24 & a 7 year old boy
“24: The Game” releases this week…here’s just a small preview of some dialogue within it:
“Jack, we’ve got to rescue the Princess now!”
“THERE’S NOT ENOUGH TIME!”
“But Jack, you’re disobeying a direct order from - ”
“I’m not going to have this on my hands, Chloe — Wario is our ONLY chance of finding the wizard’s potion and I will take whatever means necessary to extract that information. Do you want to live the rest of your life knowing that you did nothing to save the merry citzens of Gumdrop Canyon?”
“But Jack—”
“Chloe - I’ve made my decision. This is our only chance.”
“Gosh, I miss Edgar.”
“Me too, Chloe. Me too.”
…………………………….
So on American Idol last night, Randy said something very disturbing after Kevin Covais (aka 9-year old boy, aka Chicken Little) sang:
“I can see myself inside you.”
Obviously, Randy meant that he could see his own personality and style within Kevin…a nice compliment and makes perfect sense, as Randy is a 200-pound black man and Kevin is a 9 year old boy who has the body of a 7-year old. But it had some troubling undertones, regardless.
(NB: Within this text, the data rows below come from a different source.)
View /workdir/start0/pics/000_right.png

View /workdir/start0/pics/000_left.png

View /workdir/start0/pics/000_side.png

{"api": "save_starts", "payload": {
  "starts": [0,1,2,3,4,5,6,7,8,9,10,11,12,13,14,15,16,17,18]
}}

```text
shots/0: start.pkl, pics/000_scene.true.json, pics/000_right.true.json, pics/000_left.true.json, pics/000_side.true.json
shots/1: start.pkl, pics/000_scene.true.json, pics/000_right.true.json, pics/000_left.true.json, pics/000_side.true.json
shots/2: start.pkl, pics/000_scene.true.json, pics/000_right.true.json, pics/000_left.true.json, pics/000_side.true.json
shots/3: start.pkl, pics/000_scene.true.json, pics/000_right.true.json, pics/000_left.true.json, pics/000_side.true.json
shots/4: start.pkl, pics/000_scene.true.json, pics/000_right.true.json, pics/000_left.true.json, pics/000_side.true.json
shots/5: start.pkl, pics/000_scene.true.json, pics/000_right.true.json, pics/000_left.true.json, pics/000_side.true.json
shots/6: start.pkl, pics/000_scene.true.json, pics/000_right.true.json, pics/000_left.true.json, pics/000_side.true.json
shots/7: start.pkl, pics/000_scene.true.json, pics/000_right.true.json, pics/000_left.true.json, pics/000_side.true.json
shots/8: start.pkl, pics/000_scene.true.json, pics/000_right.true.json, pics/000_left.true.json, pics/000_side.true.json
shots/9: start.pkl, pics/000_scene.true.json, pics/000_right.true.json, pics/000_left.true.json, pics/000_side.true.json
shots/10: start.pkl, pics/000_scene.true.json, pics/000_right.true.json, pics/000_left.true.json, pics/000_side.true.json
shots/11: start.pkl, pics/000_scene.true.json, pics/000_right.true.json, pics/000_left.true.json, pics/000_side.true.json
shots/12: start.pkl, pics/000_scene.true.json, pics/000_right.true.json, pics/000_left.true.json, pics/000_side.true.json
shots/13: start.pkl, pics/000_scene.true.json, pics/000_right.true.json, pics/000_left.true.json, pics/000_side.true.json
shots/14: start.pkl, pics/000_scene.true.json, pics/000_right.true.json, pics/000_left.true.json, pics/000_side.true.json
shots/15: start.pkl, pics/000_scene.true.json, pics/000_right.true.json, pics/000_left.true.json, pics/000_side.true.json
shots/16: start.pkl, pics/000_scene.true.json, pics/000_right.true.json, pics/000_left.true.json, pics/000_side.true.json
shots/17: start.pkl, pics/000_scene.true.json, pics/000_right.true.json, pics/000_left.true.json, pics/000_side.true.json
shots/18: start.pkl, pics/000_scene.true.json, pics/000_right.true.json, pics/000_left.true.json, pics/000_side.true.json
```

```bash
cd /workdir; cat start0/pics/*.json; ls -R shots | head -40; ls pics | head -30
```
So I must ask: What is that f*cking child still doing on the show? Does he get to eat for free at TGIF’s on Thursdays? Does he have all his Weeblo merit badges? Does he ride his big-wheel to rehearsal every morning? Is he allowed to have his action-figures with him on-stage? Etc. etc.
I actually want him to win now. For real. So he can get all the fame, exposure and money that the title would bring, become an addict, then be washed down the filthy stinking drain of Hollywood’s toilet and end up doing meth with Jodie Sweetin and appear in a horrible reality show with Todd Bridges in 20 years.
That’s my Christmas wish.
…………………………….
Tonight, C and I are seeing “Thank You For Smoking” in G-town. Full review manana.














4 Responses to “24 & a 7 year old boy”
Since our Chief of Party, i.e boss, aka “Chief”, is a Jack too, we have much fun w/ lines from 24.
Yeah, but you try living in a ‘compound’…your life too would be this sad.
The house favorite, by far is, “Jack…he’s out of control, he’s loose cannon.”
Tell me some better ones.
How about:
“You’ll have to trust me on this one.”
or
“Chloe, stop making that mean face all the time.”
MZ: in explaining Kevin’s reoccurrence on A.I., you might want to consult the website http://www.votefortheworst.com
It’s a site dedicated to keeping the lame’o’s on for the sake of hilarity.
Ah yeah…the “trust me…” is a great line. Sadly, we have no Chloe here. In fact we have no women here…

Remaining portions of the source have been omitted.